Ist das der Prototyp eines vernünftigen Menschen? Dem Buchhalter kommen keine Emotionen in die Quere. Er kennt keine Langeweile, sondern nur strenge Regeln, keine Alternativen. Das gibt ihm wenig Freiheit, aber sehr viel Verlässlichkeit und Sicherheit. Ein solches Leben zu führen, ist vielleicht nicht gerade spannend, aber irgendwie einfach, berechenbar, kräfteschonend, ohne große Zweifel und mit viel Alltagsroutine. Es gibt kaum Spielräume oder Überraschungen. Aber wäre ein solches Leben wirklich schön? Wohl kaum. Ein Leben, das wie eine Buchhaltung funktioniert, lässt vieles außen vor, was zum Menschsein gehört. Vor allem die Lebendigkeit und alles, was mit Freiheit, Ideen und Kreativität zu tun hat. All das käme deutlich zu kurz.
Vernünftig sein ist meist ziemlich unvernünftig
Manche definieren den Menschen als vernunftbegabtes Wesen, das in der Lage ist, sich vernünftig zu verhalten, vernünftig zu reflektieren und so zu vernünftigen Entscheidungen zu gelangen und diese dann auch umzusetzen. Solche vernünftigen Entscheidungen tragen das kleinstmögliche Risiko in sich und die größtmögliche Wahrscheinlichkeit, dass sich alles so verhält, wie berechnet, wie prognostiziert. Es gibt auch Menschen, denen sich die Haare sträuben, wenn sie diese Sätze nur hören. Für sie sind Begriffe wie Prognose, Planbarkeit, Logik oder Intelligenz Worthülsen, die keinen wirklichen Inhalt haben, sondern beliebig interpretiert werden können. Genauso ist es mit der Vernunft. Vernunft ist ein schönes Wort, ein Konstrukt, das nur auf eines abzielt: größtmögliche Sicherheit bei kleinstmöglicher Freiheit; größtmögliche Berechenbarkeit bei kleinstmöglichem Risiko. Und wenn man es so sieht, ist ein vernünftiges Leben ohne Lebendigkeit an sich schon ein Unding.
Natürlich gibt es gewisse Vorstellungen, Wünsche und Pläne, die man verwirklichen möchte. Nur ist das alles von Natur aus überhaupt nicht sicher. Denn das Leben und alles drum herum ist lebendig, offen und völlig unberechenbar. Deshalb ist für ein interessantes, gutes, erfolgreiches Leben und erst recht für das Unternehmertum vor allem eines gefragt: Mut!

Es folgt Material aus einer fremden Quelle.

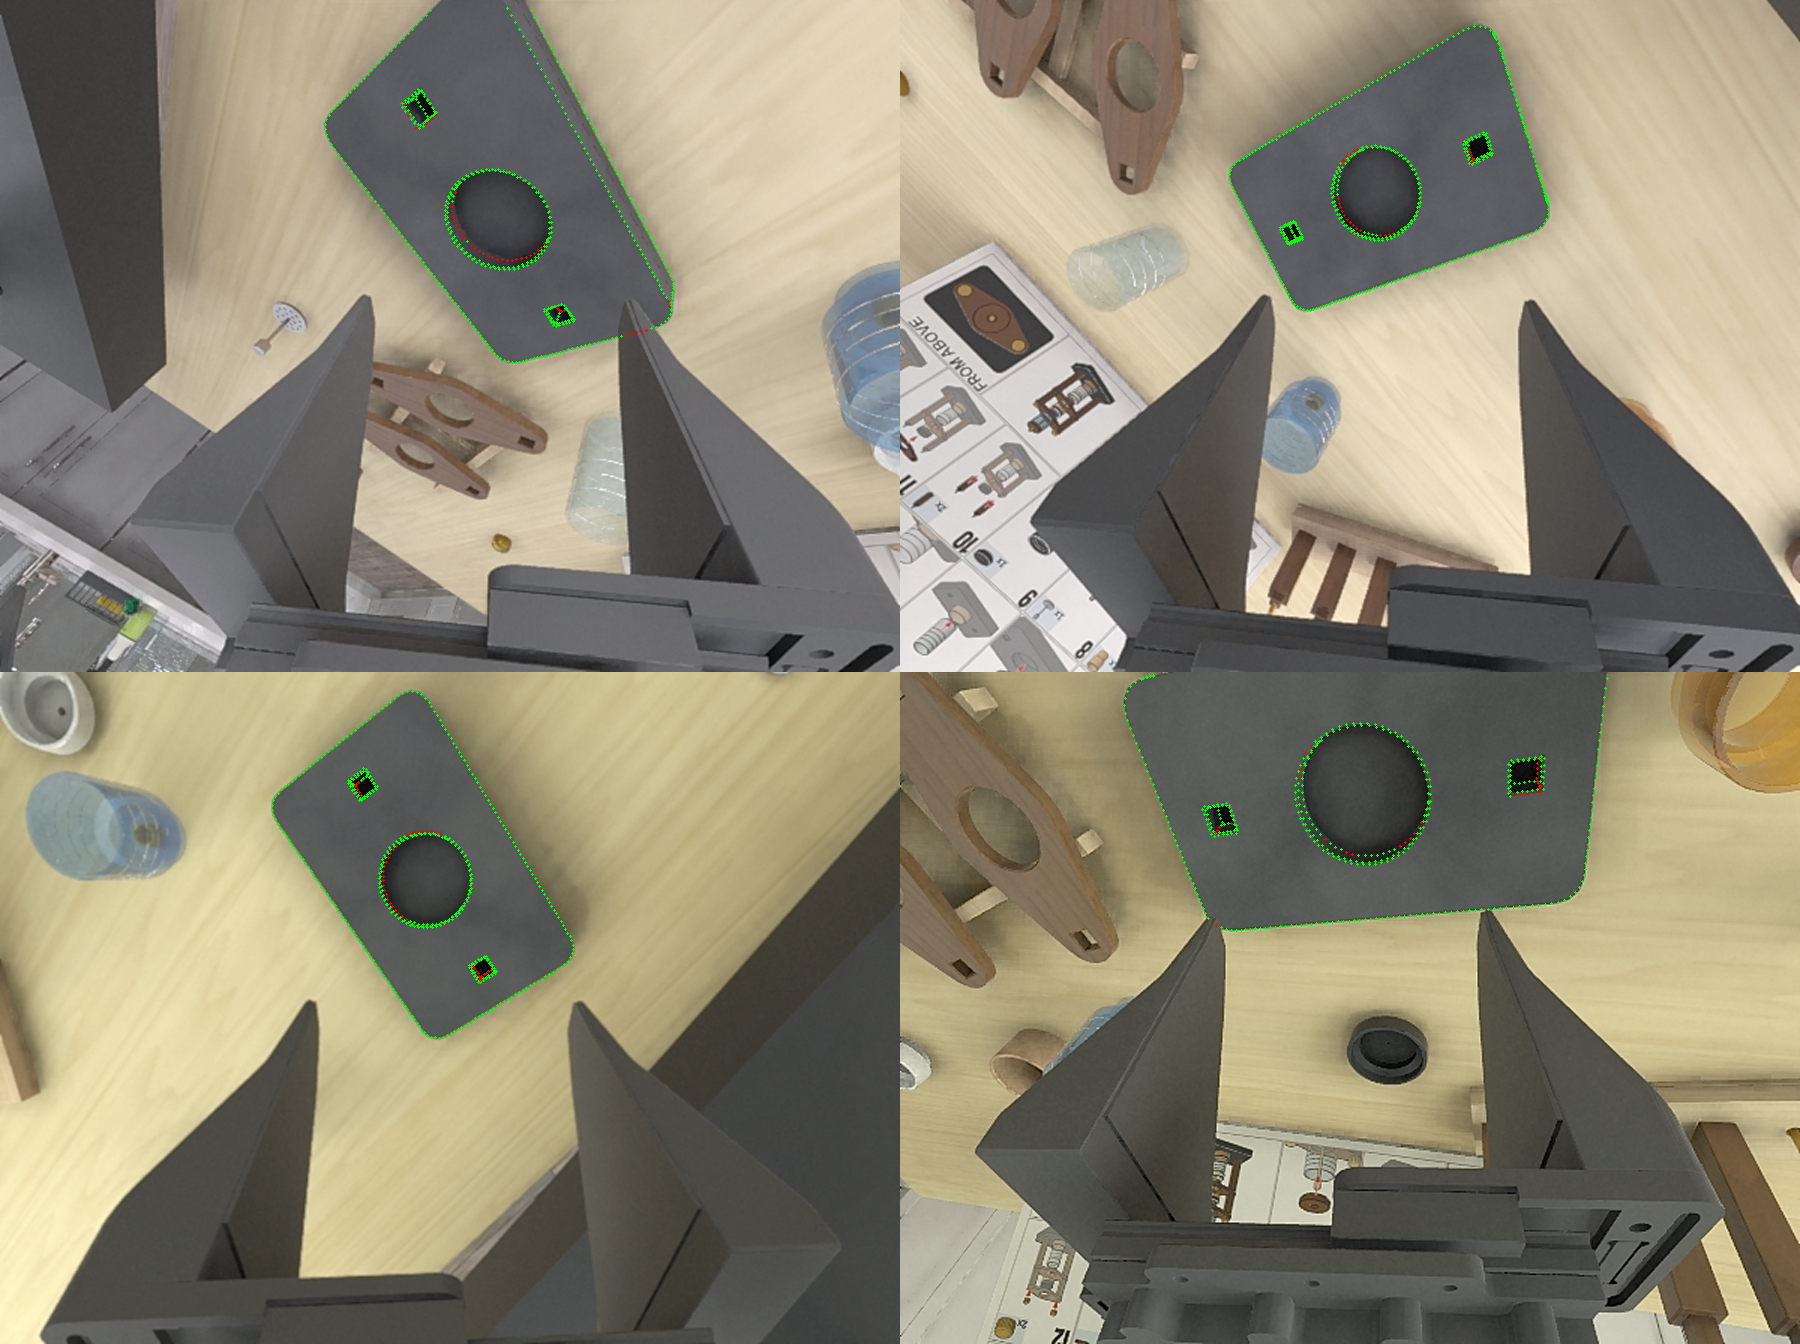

Mut zum Sprung ins kalte Wasser, Mut zum Risiko, Mut zum Wagnis, Mut zu einem Verhalten, das grob unvernünftig, ja waghalsig ist. Es gilt, sich begeistern, inspirieren und faszinieren zu lassen, nicht nur zu denken, sondern auch zu wünschen und zu träumen. Unternehmerinnen und Unternehmer brauchen den Mut, etwas zu unternehmen, den Mut zu handeln, anzupacken, weiterzumachen. Vielleicht sogar umzudenken, neu anzufangen, umzubauen. Egal, ob das vernünftig oder unvernünftig ist. Egal, ob das gerade Common Sense ist oder nicht.
Egal, ob das statistisch mehr oder weniger stimmt oder nicht. Wer handelt und entscheidet, kann Fehler machen – richtig! Wer nichts entscheidet, nichts tut, abwartet, bleibt möglicherweise fehlerfrei und tadellos. Insofern wäre Letzteres vernünftiger. Aber so würde ein Unternehmer oder eine Unternehmerin nie etwas bewegen, nie etwas erreichen, nie erfolgreich sein. Unternehmerinnen und Unternehmer müssen entscheiden, wagen, handeln, sich engagieren, die Ärmel hochkrempeln, eben etwas unternehmen und riskieren. Ganz nach dem Motto: Wer wagt, der gewinnt! Das ist der Kern des Unternehmertums! Ja, wer wagt, kann auch verlieren. Aber am Ende ist auch der Misserfolg, das Scheitern, der Verlust eine Lektion, die den späteren Gewinn umso sicherer, umso größer, umso strahlender werden lässt.
Es geht nicht darum, die Vernunft zu verdammen. Manchmal ist es vielleicht sogar vernünftig, vernünftig zu sein. Aber die Vernunft darf nicht zum beherrschenden Element werden! Im Gegenteil: Unternehmer und Unternehmerinnen müssen ihrem kühnen, begeisterungsfähigen und auch unvernünftigen Unternehmergeist – vielleicht manchmal sogar ihrem verrückten Genie – viel Raum und Möglichkeiten geben, um das Unternehmen voranzubringen und auf Erfolgskurs zu halten.